恵比寿ビール坂商店会の街灯は傾けたビアジョッキ型。灯りが灯る夜に本領をより発揮。街をあげてのビール体勢なんである。

中目黒

中目黒駅前の街灯はオーソドックス。密集する飲食店の華やかな灯りが盛り上げているから脇役に徹していると言っておきたい。

〔CHECK 8〕 神さま像

待ち合わせを取るか、御利益を取るか

恵比寿

駅前待ち合わせスポットでほほえむゑびす像。恵比寿ビールゆかりの像で宗教性はないものの、賽銭箱についお金入れちゃう。

中目黒

駅近くの正覚寺にいらっしゃる布袋さま。こちらは金運仕事運等の御利益あり。境内奥にあるので待ち合わせには向かない。

〔CHECK 9〕 銭湯

個性派銭湯がそれぞれ1軒ずつある

恵比寿

「宝来湯」はマンションの一角にある入り口こそ狭いが、下り階段の先に広がる地下銭湯なのだった。秘密風呂結社みたいでいい。

中目黒

コンクリ打ちっ放し+煙突がにょっきりの取り合わせが味の『大塚湯』(2022年12月現在改装工事中)。

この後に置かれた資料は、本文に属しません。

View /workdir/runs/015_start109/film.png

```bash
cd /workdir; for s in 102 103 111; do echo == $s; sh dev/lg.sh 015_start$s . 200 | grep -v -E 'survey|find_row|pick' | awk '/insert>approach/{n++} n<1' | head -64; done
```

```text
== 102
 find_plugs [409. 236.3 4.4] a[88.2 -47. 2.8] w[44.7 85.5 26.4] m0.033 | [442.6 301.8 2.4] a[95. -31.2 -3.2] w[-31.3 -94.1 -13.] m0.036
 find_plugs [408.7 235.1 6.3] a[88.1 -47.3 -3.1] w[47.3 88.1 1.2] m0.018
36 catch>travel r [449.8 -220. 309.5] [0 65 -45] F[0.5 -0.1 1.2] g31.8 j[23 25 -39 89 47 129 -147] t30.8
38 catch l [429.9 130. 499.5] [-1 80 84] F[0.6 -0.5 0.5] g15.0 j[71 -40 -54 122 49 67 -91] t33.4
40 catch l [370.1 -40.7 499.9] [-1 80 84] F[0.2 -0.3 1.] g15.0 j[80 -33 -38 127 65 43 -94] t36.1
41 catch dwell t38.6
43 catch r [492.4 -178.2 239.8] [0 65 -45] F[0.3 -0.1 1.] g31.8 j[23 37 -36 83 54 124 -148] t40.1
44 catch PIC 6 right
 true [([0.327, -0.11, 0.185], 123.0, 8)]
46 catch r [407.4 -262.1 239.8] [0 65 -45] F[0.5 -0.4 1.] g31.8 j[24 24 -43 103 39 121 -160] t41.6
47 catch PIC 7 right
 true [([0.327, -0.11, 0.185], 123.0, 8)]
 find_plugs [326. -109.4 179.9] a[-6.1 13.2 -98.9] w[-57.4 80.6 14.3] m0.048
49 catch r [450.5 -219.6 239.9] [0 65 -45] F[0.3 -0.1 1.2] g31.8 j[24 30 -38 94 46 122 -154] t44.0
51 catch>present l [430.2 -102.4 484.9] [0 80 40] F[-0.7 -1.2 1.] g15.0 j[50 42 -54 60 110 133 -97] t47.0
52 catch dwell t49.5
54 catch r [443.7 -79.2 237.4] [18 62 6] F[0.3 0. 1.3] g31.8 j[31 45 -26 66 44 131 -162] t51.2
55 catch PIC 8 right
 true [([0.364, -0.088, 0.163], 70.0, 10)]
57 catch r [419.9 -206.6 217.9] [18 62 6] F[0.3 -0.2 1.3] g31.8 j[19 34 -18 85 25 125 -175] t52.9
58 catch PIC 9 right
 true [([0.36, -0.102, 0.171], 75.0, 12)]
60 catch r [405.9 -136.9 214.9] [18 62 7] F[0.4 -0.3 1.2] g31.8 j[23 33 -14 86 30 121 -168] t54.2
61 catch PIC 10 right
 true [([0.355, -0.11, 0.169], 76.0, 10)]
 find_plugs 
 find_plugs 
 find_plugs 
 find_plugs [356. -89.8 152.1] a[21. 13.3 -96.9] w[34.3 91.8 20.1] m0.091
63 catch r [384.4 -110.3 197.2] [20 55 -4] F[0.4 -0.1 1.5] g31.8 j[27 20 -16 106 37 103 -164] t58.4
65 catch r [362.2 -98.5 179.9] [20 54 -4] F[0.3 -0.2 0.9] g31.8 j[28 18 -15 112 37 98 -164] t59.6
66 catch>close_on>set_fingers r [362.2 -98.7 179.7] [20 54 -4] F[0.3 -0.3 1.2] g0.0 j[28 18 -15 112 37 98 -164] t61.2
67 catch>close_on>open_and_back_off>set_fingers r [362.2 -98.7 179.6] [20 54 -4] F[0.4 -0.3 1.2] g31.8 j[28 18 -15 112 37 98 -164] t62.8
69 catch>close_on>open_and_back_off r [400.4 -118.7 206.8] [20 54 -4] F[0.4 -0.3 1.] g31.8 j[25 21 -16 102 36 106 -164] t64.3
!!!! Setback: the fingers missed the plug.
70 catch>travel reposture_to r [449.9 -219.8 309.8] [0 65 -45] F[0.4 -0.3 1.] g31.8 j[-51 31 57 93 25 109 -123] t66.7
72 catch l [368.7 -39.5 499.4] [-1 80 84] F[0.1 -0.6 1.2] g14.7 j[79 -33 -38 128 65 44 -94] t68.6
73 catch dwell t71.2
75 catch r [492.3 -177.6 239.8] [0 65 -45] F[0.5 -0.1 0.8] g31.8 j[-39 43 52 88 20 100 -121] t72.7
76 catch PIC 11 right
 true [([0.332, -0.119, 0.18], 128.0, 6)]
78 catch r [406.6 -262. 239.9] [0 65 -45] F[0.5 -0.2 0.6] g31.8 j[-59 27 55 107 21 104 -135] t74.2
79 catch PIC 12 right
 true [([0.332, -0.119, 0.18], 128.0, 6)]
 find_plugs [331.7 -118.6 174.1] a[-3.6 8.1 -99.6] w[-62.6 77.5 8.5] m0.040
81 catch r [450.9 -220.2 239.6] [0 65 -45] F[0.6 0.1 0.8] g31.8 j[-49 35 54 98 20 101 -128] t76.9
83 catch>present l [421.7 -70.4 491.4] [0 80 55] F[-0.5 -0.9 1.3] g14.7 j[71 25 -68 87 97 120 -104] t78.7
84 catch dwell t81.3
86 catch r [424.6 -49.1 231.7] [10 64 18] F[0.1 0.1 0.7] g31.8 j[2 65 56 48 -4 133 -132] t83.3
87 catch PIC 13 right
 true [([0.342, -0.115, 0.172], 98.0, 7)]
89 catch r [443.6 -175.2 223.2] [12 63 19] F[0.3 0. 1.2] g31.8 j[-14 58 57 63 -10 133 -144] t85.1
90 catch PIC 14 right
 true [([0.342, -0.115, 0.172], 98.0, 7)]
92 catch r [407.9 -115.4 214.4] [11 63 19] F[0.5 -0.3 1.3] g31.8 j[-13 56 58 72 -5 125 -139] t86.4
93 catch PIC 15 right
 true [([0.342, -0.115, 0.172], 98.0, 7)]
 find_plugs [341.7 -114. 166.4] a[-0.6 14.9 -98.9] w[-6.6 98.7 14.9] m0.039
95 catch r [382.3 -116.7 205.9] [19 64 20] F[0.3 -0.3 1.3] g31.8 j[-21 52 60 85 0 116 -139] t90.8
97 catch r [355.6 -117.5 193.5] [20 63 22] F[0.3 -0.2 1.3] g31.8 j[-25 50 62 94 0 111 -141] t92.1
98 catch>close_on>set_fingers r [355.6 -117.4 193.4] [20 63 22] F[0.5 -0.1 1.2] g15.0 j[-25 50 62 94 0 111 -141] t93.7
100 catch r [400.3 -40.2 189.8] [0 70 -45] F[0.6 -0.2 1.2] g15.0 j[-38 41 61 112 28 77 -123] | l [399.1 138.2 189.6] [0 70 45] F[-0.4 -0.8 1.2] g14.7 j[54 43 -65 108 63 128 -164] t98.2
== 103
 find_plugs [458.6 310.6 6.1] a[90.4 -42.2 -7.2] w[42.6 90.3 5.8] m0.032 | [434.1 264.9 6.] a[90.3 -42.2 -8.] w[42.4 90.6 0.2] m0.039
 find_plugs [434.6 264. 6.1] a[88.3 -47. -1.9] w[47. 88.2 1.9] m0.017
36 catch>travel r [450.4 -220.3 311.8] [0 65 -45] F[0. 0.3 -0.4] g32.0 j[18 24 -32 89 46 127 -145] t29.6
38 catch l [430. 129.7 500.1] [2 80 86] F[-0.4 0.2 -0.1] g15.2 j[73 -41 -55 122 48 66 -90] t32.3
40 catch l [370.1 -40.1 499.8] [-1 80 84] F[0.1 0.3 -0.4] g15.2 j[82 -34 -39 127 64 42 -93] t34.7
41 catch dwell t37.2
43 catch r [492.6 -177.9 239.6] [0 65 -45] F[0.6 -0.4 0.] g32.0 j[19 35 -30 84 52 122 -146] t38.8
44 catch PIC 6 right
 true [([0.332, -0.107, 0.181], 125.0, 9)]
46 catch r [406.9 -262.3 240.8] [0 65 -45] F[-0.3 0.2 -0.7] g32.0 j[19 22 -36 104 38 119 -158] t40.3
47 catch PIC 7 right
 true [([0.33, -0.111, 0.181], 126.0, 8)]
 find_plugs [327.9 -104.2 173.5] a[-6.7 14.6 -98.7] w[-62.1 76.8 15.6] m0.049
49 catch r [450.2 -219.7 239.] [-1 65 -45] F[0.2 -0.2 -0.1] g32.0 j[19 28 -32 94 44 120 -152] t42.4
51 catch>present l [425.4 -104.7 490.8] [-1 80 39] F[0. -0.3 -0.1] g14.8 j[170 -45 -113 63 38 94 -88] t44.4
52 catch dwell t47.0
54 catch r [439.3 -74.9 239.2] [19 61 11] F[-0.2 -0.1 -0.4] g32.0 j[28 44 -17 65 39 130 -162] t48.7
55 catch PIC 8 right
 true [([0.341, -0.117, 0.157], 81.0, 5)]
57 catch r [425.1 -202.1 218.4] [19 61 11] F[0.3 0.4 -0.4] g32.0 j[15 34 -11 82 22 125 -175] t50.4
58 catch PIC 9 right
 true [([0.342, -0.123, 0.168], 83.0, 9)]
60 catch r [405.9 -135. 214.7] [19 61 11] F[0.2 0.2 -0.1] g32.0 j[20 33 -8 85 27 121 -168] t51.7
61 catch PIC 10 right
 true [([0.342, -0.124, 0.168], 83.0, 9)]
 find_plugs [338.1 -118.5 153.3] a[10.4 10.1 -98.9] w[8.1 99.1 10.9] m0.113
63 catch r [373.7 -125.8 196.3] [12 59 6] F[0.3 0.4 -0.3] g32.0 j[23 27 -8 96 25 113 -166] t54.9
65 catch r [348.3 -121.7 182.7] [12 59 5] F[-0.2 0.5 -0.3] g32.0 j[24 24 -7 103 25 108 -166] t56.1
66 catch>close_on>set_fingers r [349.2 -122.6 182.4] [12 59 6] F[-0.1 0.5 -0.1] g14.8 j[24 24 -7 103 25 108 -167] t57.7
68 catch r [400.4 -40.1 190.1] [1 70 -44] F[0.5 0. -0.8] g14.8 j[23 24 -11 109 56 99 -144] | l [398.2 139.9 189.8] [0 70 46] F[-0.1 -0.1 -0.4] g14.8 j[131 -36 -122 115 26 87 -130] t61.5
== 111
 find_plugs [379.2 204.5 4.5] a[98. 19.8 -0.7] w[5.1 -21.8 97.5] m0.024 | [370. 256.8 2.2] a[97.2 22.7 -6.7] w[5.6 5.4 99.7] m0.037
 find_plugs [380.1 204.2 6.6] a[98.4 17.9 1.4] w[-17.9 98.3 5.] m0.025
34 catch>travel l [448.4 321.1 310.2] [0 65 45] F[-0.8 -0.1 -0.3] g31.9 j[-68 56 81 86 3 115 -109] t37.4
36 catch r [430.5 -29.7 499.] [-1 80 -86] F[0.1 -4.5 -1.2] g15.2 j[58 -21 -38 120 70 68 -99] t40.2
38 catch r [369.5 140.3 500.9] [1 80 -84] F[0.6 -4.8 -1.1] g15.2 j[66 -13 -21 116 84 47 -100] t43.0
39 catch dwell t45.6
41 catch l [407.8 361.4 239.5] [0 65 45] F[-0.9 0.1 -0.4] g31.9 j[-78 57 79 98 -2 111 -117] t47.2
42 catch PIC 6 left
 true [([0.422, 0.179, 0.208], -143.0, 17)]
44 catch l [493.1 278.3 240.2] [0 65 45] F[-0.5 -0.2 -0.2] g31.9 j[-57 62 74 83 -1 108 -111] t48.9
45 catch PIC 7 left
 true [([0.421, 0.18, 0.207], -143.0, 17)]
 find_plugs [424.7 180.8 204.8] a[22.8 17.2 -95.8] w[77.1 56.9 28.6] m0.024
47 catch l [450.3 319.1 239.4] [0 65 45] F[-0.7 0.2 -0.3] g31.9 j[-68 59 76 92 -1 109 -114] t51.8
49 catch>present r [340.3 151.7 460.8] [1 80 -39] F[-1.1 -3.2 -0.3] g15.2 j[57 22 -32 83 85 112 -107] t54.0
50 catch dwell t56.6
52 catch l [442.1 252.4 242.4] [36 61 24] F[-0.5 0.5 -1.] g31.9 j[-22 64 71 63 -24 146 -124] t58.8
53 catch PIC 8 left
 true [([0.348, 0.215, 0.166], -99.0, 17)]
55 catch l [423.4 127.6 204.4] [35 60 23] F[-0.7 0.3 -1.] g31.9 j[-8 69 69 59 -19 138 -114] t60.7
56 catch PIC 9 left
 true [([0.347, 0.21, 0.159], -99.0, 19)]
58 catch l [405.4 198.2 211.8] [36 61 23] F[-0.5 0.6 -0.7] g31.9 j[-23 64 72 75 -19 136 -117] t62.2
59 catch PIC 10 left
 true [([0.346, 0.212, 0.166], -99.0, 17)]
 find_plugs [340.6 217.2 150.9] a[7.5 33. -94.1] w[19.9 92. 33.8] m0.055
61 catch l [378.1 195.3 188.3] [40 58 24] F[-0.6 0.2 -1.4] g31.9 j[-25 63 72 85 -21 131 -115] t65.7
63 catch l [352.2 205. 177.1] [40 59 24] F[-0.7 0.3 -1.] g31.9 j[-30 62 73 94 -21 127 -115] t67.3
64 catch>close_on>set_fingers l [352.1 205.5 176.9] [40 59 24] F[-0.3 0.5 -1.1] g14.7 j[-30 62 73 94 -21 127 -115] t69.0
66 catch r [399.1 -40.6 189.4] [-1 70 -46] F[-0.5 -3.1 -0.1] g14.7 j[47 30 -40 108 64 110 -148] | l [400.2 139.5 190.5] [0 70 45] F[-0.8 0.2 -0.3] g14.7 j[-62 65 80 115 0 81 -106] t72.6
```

シンプルすっきりな内装も今っぽい。

〔CHECK 10〕 坂道の名前

モノに由来する新旧2本の歩道

恵比寿

「ビール坂」の名はむろん恵比寿の地場産業ビールに由来、運搬に使用していた道だから。毎年ビール坂祭りで盛り上がる。

中目黒

江戸時代、鍋が転がるほど急勾配だったことに由来するとの説もある「なべころ坂」。なぜ転がるモノが鍋なのか、謎は深い。